If a bankruptcy court grants relief from an automatic stay pursuant to section 362(d), parties affected by the stay are entitled to a thirty-day grace period in order to meet any applicable deadline fixed by state law—such as filing a notice of appeal—that had not expired before the stay was imposed. See 11 U.S.C.A. § 108(c)(2). This thirty-day grace period applies when a stay is annulled by the bankruptcy court. See In re Hoffinger Industries, Inc., 329 F.3d at 954 (implicitly recognizing that section 108(c) (2)'s thirty-day grace period applies to annulment orders).
Section 108(c) provides: "[I]f applicable [state law] . . . fixes a period for . . . continuing a civil action in a [state] court . . . on a claim against the debtor . . . and such period has not expired before the date of the filing of the [bankruptcy] petition, then such period does not expire until . . . 30 days after notice of the termination or expiration of the stay under section 362. . ., as the case may be, with respect to such claim." 11 U.S.C.A. § 108(c).
In this case, the bankruptcy court's February 6, 2013 order stated the following:
"[T]he automatic stay is annulled and retroactively lifted for the purpose of validating and entering the judgment . . . The Final Judgment is hereby
recognized and validated and is considered entered as of November 27, 2012, the date on which it was signed by [the trial court]."(Emphasis added). Strictly construing the language of this order, see Stephens, 216 S.W.3d at 529, we note that by its very terms, the order annulled the stay "for the purpose of" retroactively validating the trial court's judgment—a judgment which, up until the date of the bankruptcy order, was void and without legal effect as having been entered in violation of the bankruptcy stay.See Howell, 839 S.W.2d at 92. While the annulment order retroactively validated the void judgment, we cannot conclude, as cross appellees argue, that the order validated the existence of an appellate deadline that had previously been stayed by the bankruptcy filing. Given the unique procedural circumstances of this case, we are not convinced that the language of the order can be construed as serving a purpose to effectively deprive Quintanilla of his right to appeal from the judgment for failing to file a notice of appeal at a time when doing so would have been in violation of the automatic stay. We decline to read into the bankruptcy court's order a purpose that is not explicitly stated. See Stephens, 216 S.W.3d at 529.

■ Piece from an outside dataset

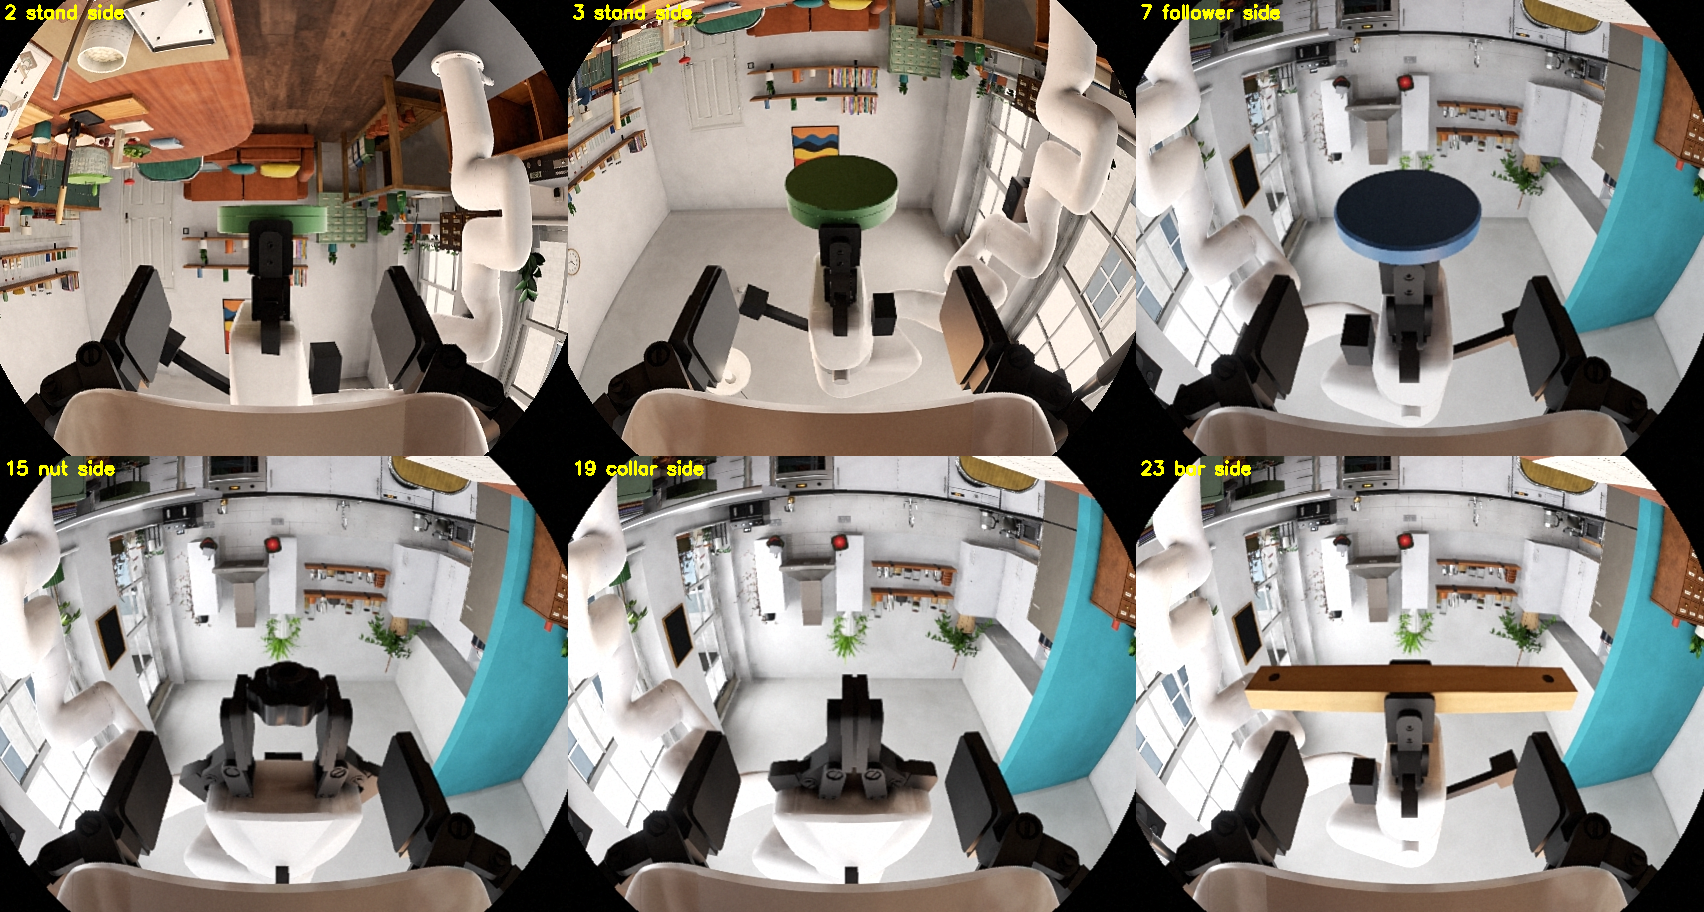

Quintanilla filed for bankruptcy on November 21, 2012, and the judgment was entered on November 26, 2012. The bankruptcy court's order considers the judgment entered as of November 27, 2012. While we recognize this discrepancy, it does not affect our analysis.
Having rejected cross appellees' interpretation of the bankruptcy court's order, we now turn to the question of whether Quintanilla's notice of appeal, filed on May 7, 2013, was timely. After the bankruptcy court annulled the stay on February 6, 2013, Quintanilla was afforded a thirty-day grace period within which to file his notice of cross appeal under section 108(c)(2). See In re Hoffinger Industries, Inc., 329 F.3d at 954 (recognizing that bankruptcy debtor's notice of appeal was filed within thirty-day grace period provided under section 108(c)(2)); see also id. (observing that section 108(c)(2)'s thirty-day grace period would have allowed for filing of a notice of cross appeal within thirty days after the date of the annulment); Raley v. Lile, 861 S.W.2d 102, 104 (Tex. App.—Waco 1993, writ denied). Because Quintanilla filed a timely request for findings of fact and conclusions of law within thirty days of the bankruptcy court's order, his deadline to file a timely notice of appeal was extended from thirty days to ninety days under Texas Rule of Appellate Procedure 26.1(a)(4). See TEX. R. APP. P. 26.1(a)(4) (extending a party's deadline to file notice of appeal from thirty to ninety days when a request is made for findings of fact and conclusions of law). The record shows that Quintanilla filed his notice of appeal on May 7, 2013, which fell on the ninetieth day after the bankruptcy court entered its February 6, 2013 order. Therefore, we conclude that Quintanilla's notice of appeal was timely,
b. Iron Tigga LLC
We now turn to cross appellees' argument that Iron Tigga LLC's notice of appeal—also filed on May 7, 2013—was untimely. Cross appellees assert that Quintanilla's bankruptcy did not stay Iron Tigga LLC's deadline to file a notice of appeal because Quintanilla and Iron Tigga LLC are not equally entitled to stay protection. We agree.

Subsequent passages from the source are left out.